Courtesy of Dylan Pillai
Malaria testing research will benefit from COVID-19 learnings
The volume of research being put into LAMP testing for COVID-19 will continue to have impact beyond the pandemic. Prior to COVID-19, Pillai’s lab was working on point-of-care malaria testing to help address the disease’s impact in affected regions in Africa. That work is now continuing, making use of what Pillai and team have learned from their work on the COVID-19 response.
Pillai’s team has launched a malaria testing program in Ethiopia, led by Dr. Claire Kamaliddin, PharmD, PhD, a postdoctoral scholar in Pillai’s lab. The program, funded by Grand Challenges Canada and FIND Geneva, is working with prenatal clinics in Ethiopia to diagnose malaria during pregnancy. Malaria has serious implications during pregnancy if left untreated.
“In endemic areas, people are exposed to malaria during their lives and they slowly build immunity,” Kamaliddin explains. “But during pregnancy, in the placenta a sub-type of parasite has a new environment to thrive. They will stick to the placenta and impair the exchange of nutrients between the parent and the fetus. This restricts the growth of the fetus and you'll have low birth-weight newborns, less than 2.5 kilograms.”
Kamaliddin has organized six testing sites in western Ethiopia, with a goal of enrolling 2,500 pregnant people to participate in the study. They will be tested throughout their pregnancy for malaria using LAMP, and treated when infected by malaria. At the end of the study, Kamaliddin will assess birth outcomes for those who receive treatment after LAMP testing versus those who do not.
These babies are more prone to infections and hindered development later in life, but these outcomes are avoidable with adequate strategies for preventing malaria during pregnancy. The World Health Organization recommends to either treat every pregnant person for the disease, or to test everyone and treat only those infected.
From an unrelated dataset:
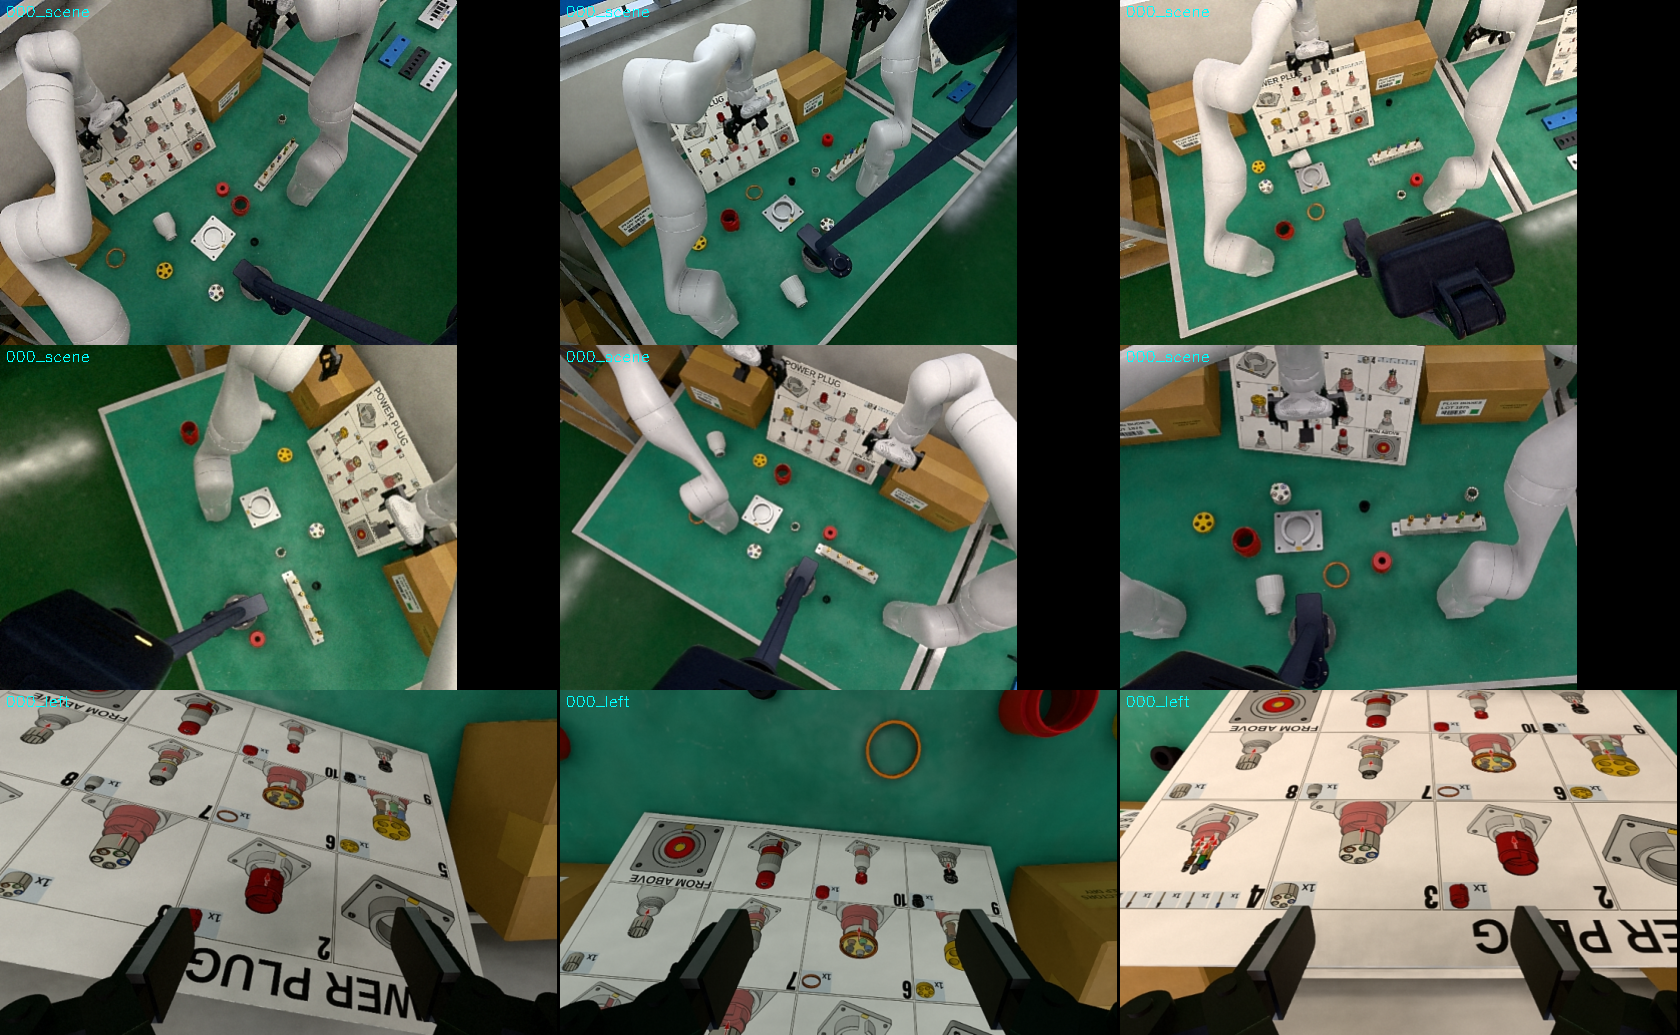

“It’s better to only treat mothers who are infected,” says Kamaliddin. “That’s where LAMP comes in. It is highly precise and can discriminate between different species of the parasite, which require different treatments.”
LAMP is well suited for the challenges of testing for infections in areas with limited access to resources. “It’s portable, it doesn’t need a laboratory, and we’re working to make it inexpensive and easy to use,” says Pillai. “The technology is well suited to the developing world, and the evidence base that Claire develops through this trial will further bolster the value of this type of technology and help us move it forward.
“The work that we’ve been able to do on COVID-19 testing has been a real boost to the activities that we already had underway,” he continues. “Applying what we’ve learned in the COVID-19 pandemic to endemic malaria, and vice versa, shows the importance of translating existing knowledge to new problems. It gives you a head start and can lead to immediate benefit.”
Dylan Pillai is the academic head of the department of Pathology and Laboratory Medicine, and a professor in the departments of Medicine, and Microbiology, Immunology and Infectious Diseases and member of the Snyder Institute for Chronic Diseases and the Alberta Children’s Hospital Research Institute at the Cuming School of Medicine. He is also medical director, south sector, at Alberta Precision Laboratories.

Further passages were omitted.